In Views From Another Island, Williams returns to landscape painting with sixteen oil-on-canvas works. The subject is the rugged shoreline and coastal forest of Monhegan Island, Maine. This follows a series of Irish paintings of coastal and rural Mayo during his fellowship at the Ballinglen Arts Foundation in 2014, which the artist says was pivotal in kindling a renewed interest in landscape. 

Williams challenged himself with how to deal with what initially presented itself as ‘a chaotic jumble of dead and living understory, distant glimpses of ocean, and towering deciduous canopy where vegetative undergrowth comes slam bam up to the edge of the sea with no mediating interval.’

As the series developed, the descriptive reference of place fell away and transitioned into more self-referential statements. The artist brings magnificence to this primal scenery by arranging the material into abstract elements, simplified by a fairly limited palette. His fondness for northern European colors – such as Prussian blue, green and indigo, combined with bismuth yellow, Venetian red and Mars red – is evident. He conveys the limpid sense of northern sky, which has a milky quality due to its distance offshore, with titanium white.

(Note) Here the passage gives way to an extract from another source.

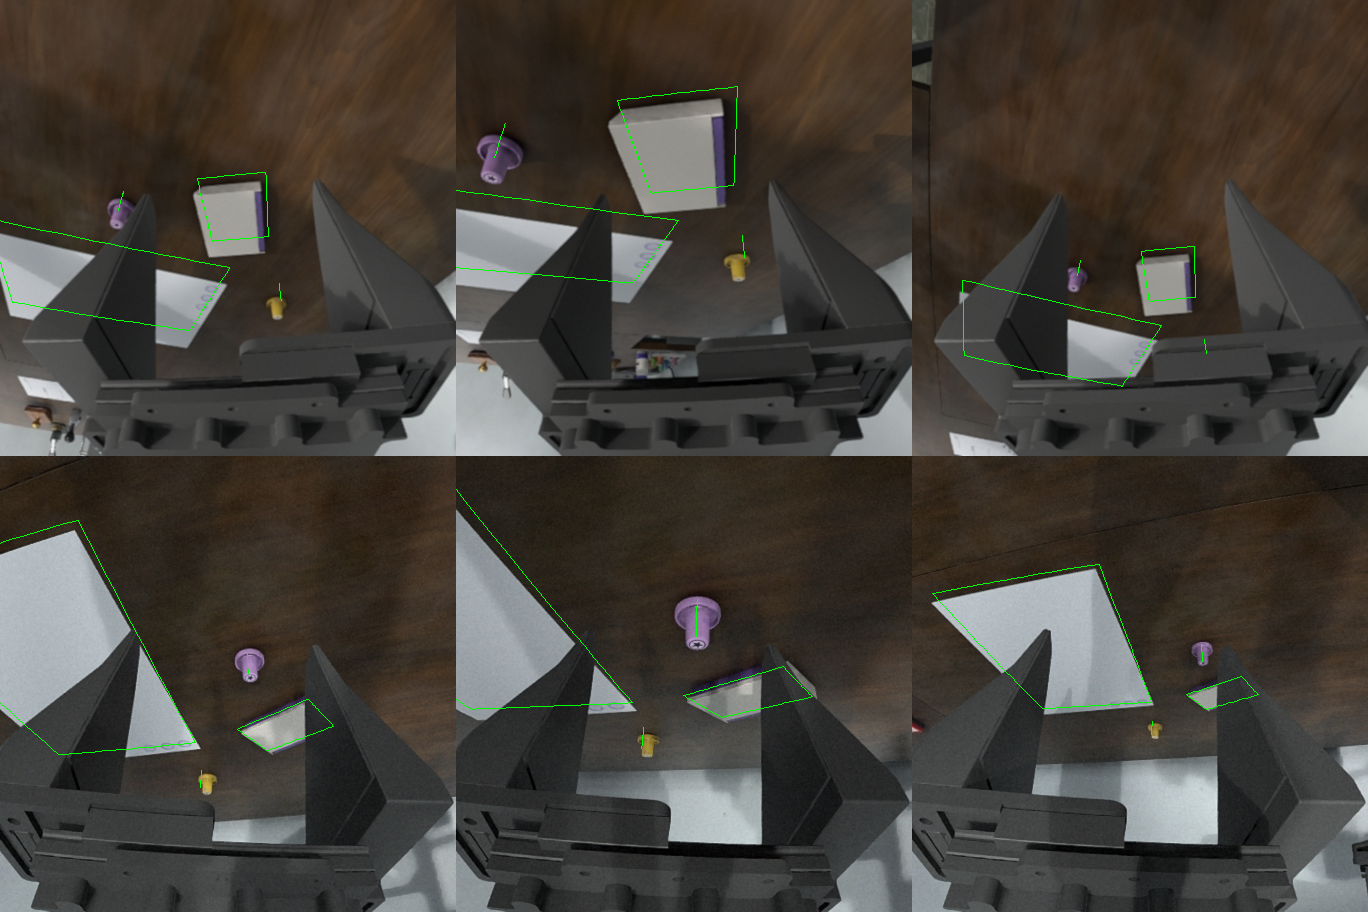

Williams is well known for painting the brightly colored, steel-hulled fishing vessels of New Bedford, where he has for years explored the abstract elements of a local industrial subject. ‘The elements of sky and water in these paintings were structured to work with the dominant form of the vessels, and so took on both a subordinate and abstract function’ he says. ‘In the Irish landscapes, this hierarchy and crutch were gone. There was no tyranny of the image; the composition was now democratic, and this has become almost socialistic in the Monhegan paintings.’

– Tanya Augoustinos, A Gallery, Martha’s Vineyard

“…all hard and spare, of sun patterns on water and rocks that appeared impossibly adorning this barren wasteland.”